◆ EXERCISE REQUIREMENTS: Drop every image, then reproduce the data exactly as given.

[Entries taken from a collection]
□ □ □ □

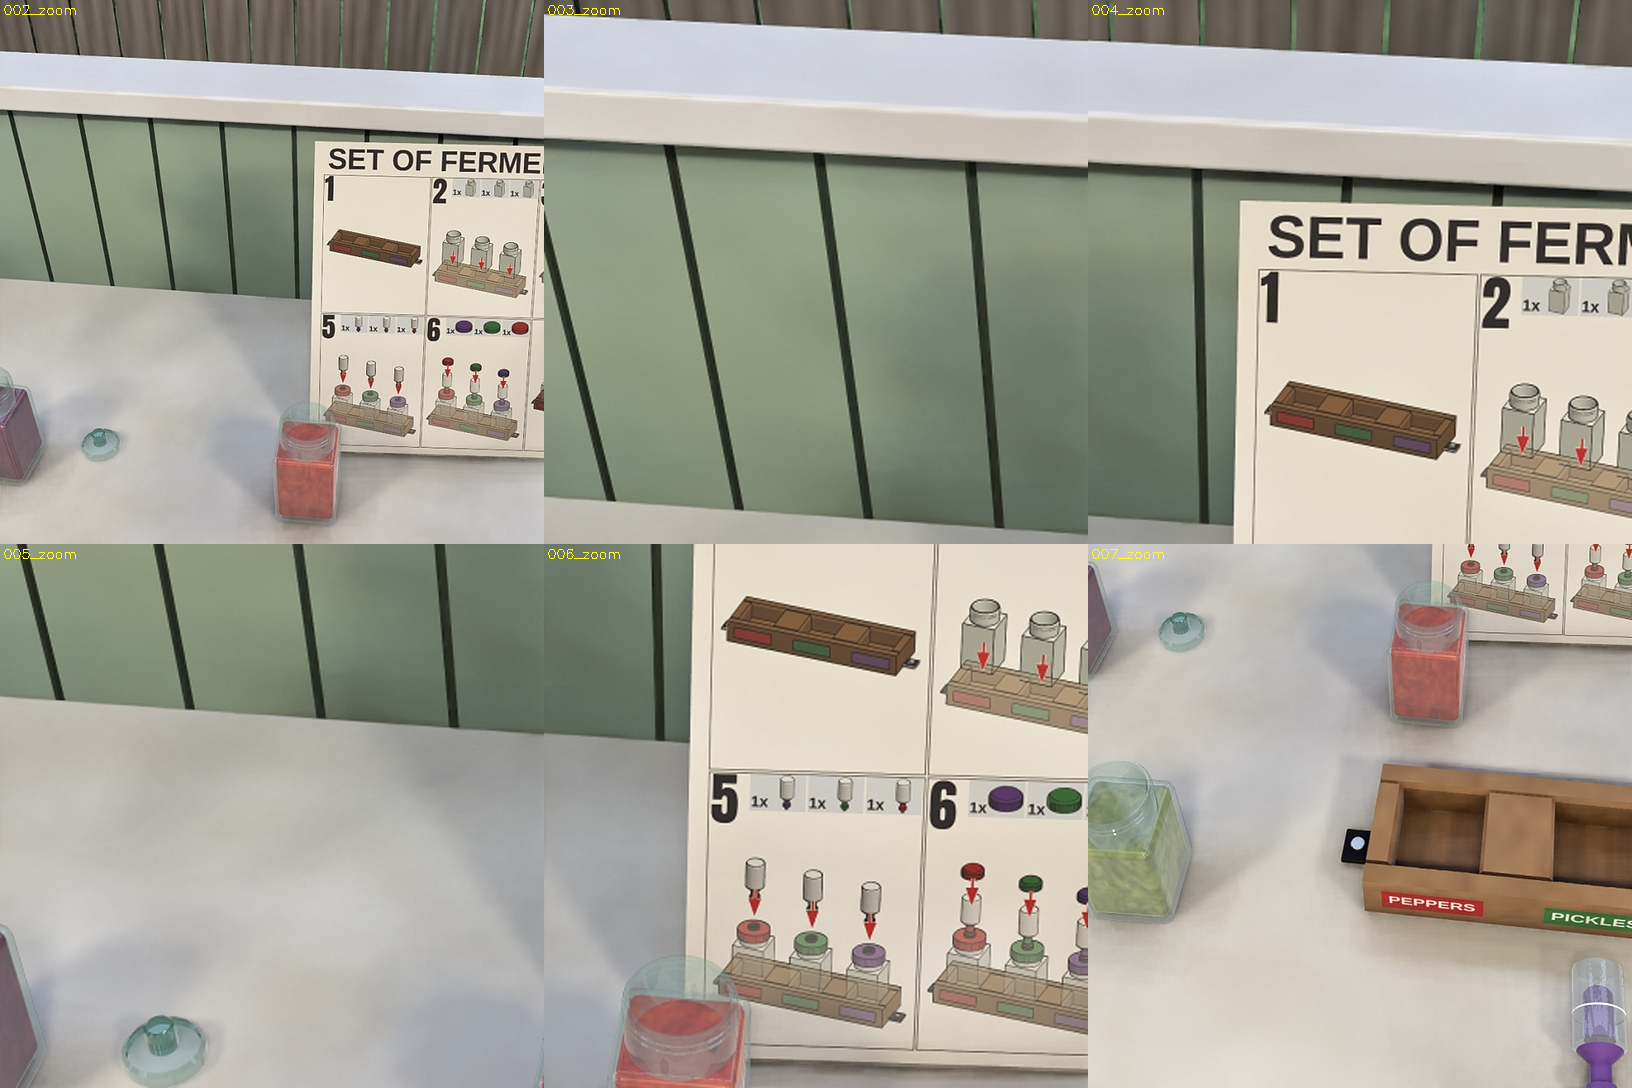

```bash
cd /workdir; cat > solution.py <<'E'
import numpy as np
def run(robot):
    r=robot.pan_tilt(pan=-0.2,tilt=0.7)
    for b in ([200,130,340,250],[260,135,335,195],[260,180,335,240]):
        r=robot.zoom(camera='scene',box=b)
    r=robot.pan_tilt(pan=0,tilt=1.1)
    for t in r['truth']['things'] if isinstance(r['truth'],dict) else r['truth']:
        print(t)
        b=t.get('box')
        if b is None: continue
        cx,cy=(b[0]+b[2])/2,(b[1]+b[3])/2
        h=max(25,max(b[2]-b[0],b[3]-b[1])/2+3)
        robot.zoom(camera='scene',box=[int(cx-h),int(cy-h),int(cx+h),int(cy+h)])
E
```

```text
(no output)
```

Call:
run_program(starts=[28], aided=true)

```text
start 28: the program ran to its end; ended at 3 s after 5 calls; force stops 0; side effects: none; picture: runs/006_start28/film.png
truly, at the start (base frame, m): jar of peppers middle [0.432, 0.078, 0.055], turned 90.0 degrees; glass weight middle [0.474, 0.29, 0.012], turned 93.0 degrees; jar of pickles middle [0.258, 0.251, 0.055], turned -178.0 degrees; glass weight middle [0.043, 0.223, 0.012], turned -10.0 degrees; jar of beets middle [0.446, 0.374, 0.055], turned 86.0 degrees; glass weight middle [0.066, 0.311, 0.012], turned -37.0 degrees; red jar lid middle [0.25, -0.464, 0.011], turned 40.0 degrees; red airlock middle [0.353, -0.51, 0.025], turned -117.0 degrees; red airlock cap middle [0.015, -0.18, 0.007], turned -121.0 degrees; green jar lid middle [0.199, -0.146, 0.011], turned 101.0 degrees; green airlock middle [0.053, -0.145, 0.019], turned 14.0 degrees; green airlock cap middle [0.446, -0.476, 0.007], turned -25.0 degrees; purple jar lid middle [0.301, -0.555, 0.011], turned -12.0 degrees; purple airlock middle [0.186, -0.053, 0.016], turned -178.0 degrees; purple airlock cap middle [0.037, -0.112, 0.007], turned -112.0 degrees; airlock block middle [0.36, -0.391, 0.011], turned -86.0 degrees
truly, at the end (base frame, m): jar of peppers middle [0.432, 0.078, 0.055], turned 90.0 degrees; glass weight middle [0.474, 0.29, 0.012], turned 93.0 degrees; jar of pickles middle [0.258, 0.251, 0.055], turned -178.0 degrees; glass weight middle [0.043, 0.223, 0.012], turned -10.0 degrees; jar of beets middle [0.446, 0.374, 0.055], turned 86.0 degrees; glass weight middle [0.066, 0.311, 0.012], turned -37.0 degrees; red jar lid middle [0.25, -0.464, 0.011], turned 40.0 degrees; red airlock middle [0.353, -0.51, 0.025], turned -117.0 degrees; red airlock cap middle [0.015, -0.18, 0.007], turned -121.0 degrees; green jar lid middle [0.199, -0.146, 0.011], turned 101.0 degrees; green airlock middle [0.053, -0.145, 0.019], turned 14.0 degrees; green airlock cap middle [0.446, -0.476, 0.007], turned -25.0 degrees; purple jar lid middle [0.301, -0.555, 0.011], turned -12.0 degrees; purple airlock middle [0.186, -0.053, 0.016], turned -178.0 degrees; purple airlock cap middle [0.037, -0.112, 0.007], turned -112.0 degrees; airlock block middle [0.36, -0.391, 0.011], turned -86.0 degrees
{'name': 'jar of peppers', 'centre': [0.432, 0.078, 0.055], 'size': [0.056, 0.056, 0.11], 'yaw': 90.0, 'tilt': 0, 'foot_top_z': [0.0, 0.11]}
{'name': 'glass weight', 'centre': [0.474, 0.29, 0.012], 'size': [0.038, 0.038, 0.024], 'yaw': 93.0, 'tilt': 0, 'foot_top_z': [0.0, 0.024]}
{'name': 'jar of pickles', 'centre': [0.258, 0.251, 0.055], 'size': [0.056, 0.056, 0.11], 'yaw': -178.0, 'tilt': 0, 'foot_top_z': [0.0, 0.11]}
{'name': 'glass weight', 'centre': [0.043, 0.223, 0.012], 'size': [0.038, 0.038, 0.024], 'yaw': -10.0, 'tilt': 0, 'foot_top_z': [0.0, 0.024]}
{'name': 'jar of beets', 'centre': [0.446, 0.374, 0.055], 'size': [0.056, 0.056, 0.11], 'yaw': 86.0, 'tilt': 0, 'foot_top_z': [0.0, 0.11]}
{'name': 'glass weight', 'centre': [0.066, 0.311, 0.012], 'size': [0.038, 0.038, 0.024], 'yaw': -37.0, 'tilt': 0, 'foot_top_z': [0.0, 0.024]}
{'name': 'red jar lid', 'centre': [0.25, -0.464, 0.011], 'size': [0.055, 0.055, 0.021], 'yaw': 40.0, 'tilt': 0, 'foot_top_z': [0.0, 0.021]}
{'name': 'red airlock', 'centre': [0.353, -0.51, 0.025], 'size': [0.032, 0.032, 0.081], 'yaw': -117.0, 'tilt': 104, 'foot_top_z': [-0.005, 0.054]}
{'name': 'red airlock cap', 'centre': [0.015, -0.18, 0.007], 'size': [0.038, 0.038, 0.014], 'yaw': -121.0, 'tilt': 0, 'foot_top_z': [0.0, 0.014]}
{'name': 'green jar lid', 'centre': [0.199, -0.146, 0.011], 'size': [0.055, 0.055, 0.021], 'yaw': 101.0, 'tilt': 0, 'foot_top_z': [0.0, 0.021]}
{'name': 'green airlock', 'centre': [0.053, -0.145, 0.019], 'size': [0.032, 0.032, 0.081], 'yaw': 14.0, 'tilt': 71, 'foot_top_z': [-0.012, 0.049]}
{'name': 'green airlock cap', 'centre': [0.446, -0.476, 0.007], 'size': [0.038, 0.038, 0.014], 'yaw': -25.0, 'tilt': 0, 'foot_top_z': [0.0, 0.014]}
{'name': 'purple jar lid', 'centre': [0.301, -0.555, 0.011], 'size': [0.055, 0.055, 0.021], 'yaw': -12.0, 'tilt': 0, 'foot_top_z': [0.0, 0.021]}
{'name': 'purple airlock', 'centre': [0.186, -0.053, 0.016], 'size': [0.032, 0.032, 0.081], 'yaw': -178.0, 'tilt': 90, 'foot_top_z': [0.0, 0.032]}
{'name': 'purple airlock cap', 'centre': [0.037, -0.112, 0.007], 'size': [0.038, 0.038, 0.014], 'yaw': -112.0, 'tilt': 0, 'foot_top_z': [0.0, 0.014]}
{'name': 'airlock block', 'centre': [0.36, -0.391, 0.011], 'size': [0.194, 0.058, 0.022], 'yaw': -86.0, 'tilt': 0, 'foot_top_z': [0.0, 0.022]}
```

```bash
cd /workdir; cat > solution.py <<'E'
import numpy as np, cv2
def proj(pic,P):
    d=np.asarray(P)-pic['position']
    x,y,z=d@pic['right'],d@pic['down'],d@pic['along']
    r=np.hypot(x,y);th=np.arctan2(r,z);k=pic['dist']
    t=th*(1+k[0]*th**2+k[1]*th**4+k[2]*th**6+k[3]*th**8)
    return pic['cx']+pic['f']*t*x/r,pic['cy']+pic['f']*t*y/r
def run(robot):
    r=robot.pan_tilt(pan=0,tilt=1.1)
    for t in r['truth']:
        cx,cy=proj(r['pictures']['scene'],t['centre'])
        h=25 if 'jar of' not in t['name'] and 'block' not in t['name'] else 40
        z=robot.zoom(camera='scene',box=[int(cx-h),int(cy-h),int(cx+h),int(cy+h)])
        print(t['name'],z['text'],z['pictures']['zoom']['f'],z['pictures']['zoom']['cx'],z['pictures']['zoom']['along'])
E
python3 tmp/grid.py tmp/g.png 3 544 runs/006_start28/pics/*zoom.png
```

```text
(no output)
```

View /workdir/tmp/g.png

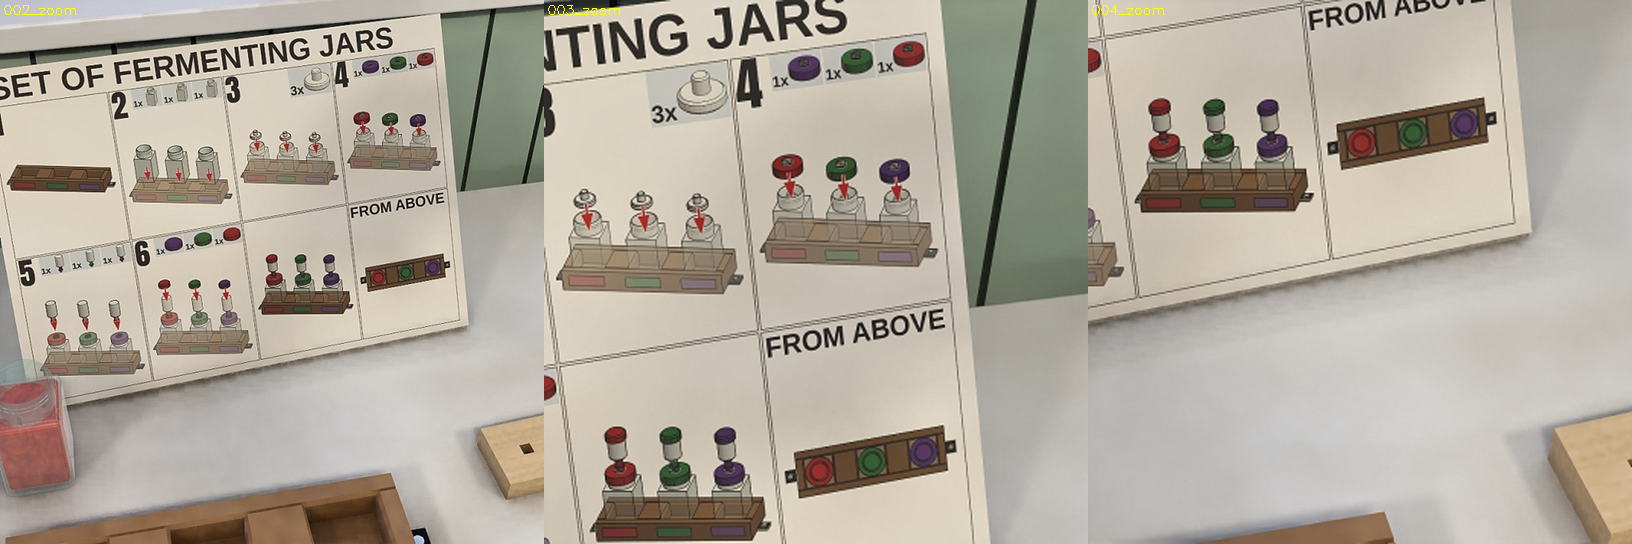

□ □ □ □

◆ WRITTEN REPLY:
```bash
cd /workdir; cat > solution.py <<'E'
import numpy as np
def run(robot):
    r=robot.pan_tilt(pan=-0.2,tilt=0.7)
    for b in ([200,130,340,250],[260,135,335,195],[260,180,335,240]):
        r=robot.zoom(camera='scene',box=b)
    r=robot.pan_tilt(pan=0,tilt=1.1)
    for t in r['truth']['things'] if isinstance(r['truth'],dict) else r['truth']:
        print(t)
        b=t.get('box')
        if b is None: continue
        cx,cy=(b[0]+b[2])/2,(b[1]+b[3])/2
        h=max(25,max(b[2]-b[0],b[3]-b[1])/2+3)
        robot.zoom(camera='scene',box=[int(cx-h),int(cy-h),int(cx+h),int(cy+h)])
E
```

```text
(no output)
```

Call:
run_program(starts=[28], aided=true)

```text
start 28: the program ran to its end; ended at 3 s after 5 calls; force stops 0; side effects: none; picture: runs/006_start28/film.png
truly, at the start (base frame, m): jar of peppers middle [0.432, 0.078, 0.055], turned 90.0 degrees; glass weight middle [0.474, 0.29, 0.012], turned 93.0 degrees; jar of pickles middle [0.258, 0.251, 0.055], turned -178.0 degrees; glass weight middle [0.043, 0.223, 0.012], turned -10.0 degrees; jar of beets middle [0.446, 0.374, 0.055], turned 86.0 degrees; glass weight middle [0.066, 0.311, 0.012], turned -37.0 degrees; red jar lid middle [0.25, -0.464, 0.011], turned 40.0 degrees; red airlock middle [0.353, -0.51, 0.025], turned -117.0 degrees; red airlock cap middle [0.015, -0.18, 0.007], turned -121.0 degrees; green jar lid middle [0.199, -0.146, 0.011], turned 101.0 degrees; green airlock middle [0.053, -0.145, 0.019], turned 14.0 degrees; green airlock cap middle [0.446, -0.476, 0.007], turned -25.0 degrees; purple jar lid middle [0.301, -0.555, 0.011], turned -12.0 degrees; purple airlock middle [0.186, -0.053, 0.016], turned -178.0 degrees; purple airlock cap middle [0.037, -0.112, 0.007], turned -112.0 degrees; airlock block middle [0.36, -0.391, 0.011], turned -86.0 degrees
truly, at the end (base frame, m): jar of peppers middle [0.432, 0.078, 0.055], turned 90.0 degrees; glass weight middle [0.474, 0.29, 0.012], turned 93.0 degrees; jar of pickles middle [0.258, 0.251, 0.055], turned -178.0 degrees; glass weight middle [0.043, 0.223, 0.012], turned -10.0 degrees; jar of beets middle [0.446, 0.374, 0.055], turned 86.0 degrees; glass weight middle [0.066, 0.311, 0.012], turned -37.0 degrees; red jar lid middle [0.25, -0.464, 0.011], turned 40.0 degrees; red airlock middle [0.353, -0.51, 0.025], turned -117.0 degrees; red airlock cap middle [0.015, -0.18, 0.007], turned -121.0 degrees; green jar lid middle [0.199, -0.146, 0.011], turned 101.0 degrees; green airlock middle [0.053, -0.145, 0.019], turned 14.0 degrees; green airlock cap middle [0.446, -0.476, 0.007], turned -25.0 degrees; purple jar lid middle [0.301, -0.555, 0.011], turned -12.0 degrees; purple airlock middle [0.186, -0.053, 0.016], turned -178.0 degrees; purple airlock cap middle [0.037, -0.112, 0.007], turned -112.0 degrees; airlock block middle [0.36, -0.391, 0.011], turned -86.0 degrees
{'name': 'jar of peppers', 'centre': [0.432, 0.078, 0.055], 'size': [0.056, 0.056, 0.11], 'yaw': 90.0, 'tilt': 0, 'foot_top_z': [0.0, 0.11]}
{'name': 'glass weight', 'centre': [0.474, 0.29, 0.012], 'size': [0.038, 0.038, 0.024], 'yaw': 93.0, 'tilt': 0, 'foot_top_z': [0.0, 0.024]}
{'name': 'jar of pickles', 'centre': [0.258, 0.251, 0.055], 'size': [0.056, 0.056, 0.11], 'yaw': -178.0, 'tilt': 0, 'foot_top_z': [0.0, 0.11]}
{'name': 'glass weight', 'centre': [0.043, 0.223, 0.012], 'size': [0.038, 0.038, 0.024], 'yaw': -10.0, 'tilt': 0, 'foot_top_z': [0.0, 0.024]}
{'name': 'jar of beets', 'centre': [0.446, 0.374, 0.055], 'size': [0.056, 0.056, 0.11], 'yaw': 86.0, 'tilt': 0, 'foot_top_z': [0.0, 0.11]}
{'name': 'glass weight', 'centre': [0.066, 0.311, 0.012], 'size': [0.038, 0.038, 0.024], 'yaw': -37.0, 'tilt': 0, 'foot_top_z': [0.0, 0.024]}
{'name': 'red jar lid', 'centre': [0.25, -0.464, 0.011], 'size': [0.055, 0.055, 0.021], 'yaw': 40.0, 'tilt': 0, 'foot_top_z': [0.0, 0.021]}
{'name': 'red airlock', 'centre': [0.353, -0.51, 0.025], 'size': [0.032, 0.032, 0.081], 'yaw': -117.0, 'tilt': 104, 'foot_top_z': [-0.005, 0.054]}
{'name': 'red airlock cap', 'centre': [0.015, -0.18, 0.007], 'size': [0.038, 0.038, 0.014], 'yaw': -121.0, 'tilt': 0, 'foot_top_z': [0.0, 0.014]}
{'name': 'green jar lid', 'centre': [0.199, -0.146, 0.011], 'size': [0.055, 0.055, 0.021], 'yaw': 101.0, 'tilt': 0, 'foot_top_z': [0.0, 0.021]}
{'name': 'green airlock', 'centre': [0.053, -0.145, 0.019], 'size': [0.032, 0.032, 0.081], 'yaw': 14.0, 'tilt': 71, 'foot_top_z': [-0.012, 0.049]}
{'name': 'green airlock cap', 'centre': [0.446, -0.476, 0.007], 'size': [0.038, 0.038, 0.014], 'yaw': -25.0, 'tilt': 0, 'foot_top_z': [0.0, 0.014]}
{'name': 'purple jar lid', 'centre': [0.301, -0.555, 0.011], 'size': [0.055, 0.055, 0.021], 'yaw': -12.0, 'tilt': 0, 'foot_top_z': [0.0, 0.021]}
{'name': 'purple airlock', 'centre': [0.186, -0.053, 0.016], 'size': [0.032, 0.032, 0.081], 'yaw': -178.0, 'tilt': 90, 'foot_top_z': [0.0, 0.032]}
{'name': 'purple airlock cap', 'centre': [0.037, -0.112, 0.007], 'size': [0.038, 0.038, 0.014], 'yaw': -112.0, 'tilt': 0, 'foot_top_z': [0.0, 0.014]}
{'name': 'airlock block', 'centre': [0.36, -0.391, 0.011], 'size': [0.194, 0.058, 0.022], 'yaw': -86.0, 'tilt': 0, 'foot_top_z': [0.0, 0.022]}
```

```bash
cd /workdir; cat > solution.py <<'E'
import numpy as np, cv2
def proj(pic,P):
    d=np.asarray(P)-pic['position']
    x,y,z=d@pic['right'],d@pic['down'],d@pic['along']
    r=np.hypot(x,y);th=np.arctan2(r,z);k=pic['dist']
    t=th*(1+k[0]*th**2+k[1]*th**4+k[2]*th**6+k[3]*th**8)
    return pic['cx']+pic['f']*t*x/r,pic['cy']+pic['f']*t*y/r
def run(robot):
    r=robot.pan_tilt(pan=0,tilt=1.1)
    for t in r['truth']:
        cx,cy=proj(r['pictures']['scene'],t['centre'])
        h=25 if 'jar of' not in t['name'] and 'block' not in t['name'] else 40
        z=robot.zoom(camera='scene',box=[int(cx-h),int(cy-h),int(cx+h),int(cy+h)])
        print(t['name'],z['text'],z['pictures']['zoom']['f'],z['pictures']['zoom']['cx'],z['pictures']['zoom']['along'])
E
python3 tmp/grid.py tmp/g.png 3 544 runs/006_start28/pics/*zoom.png
```

```text
(no output)
```

View /workdir/tmp/g.png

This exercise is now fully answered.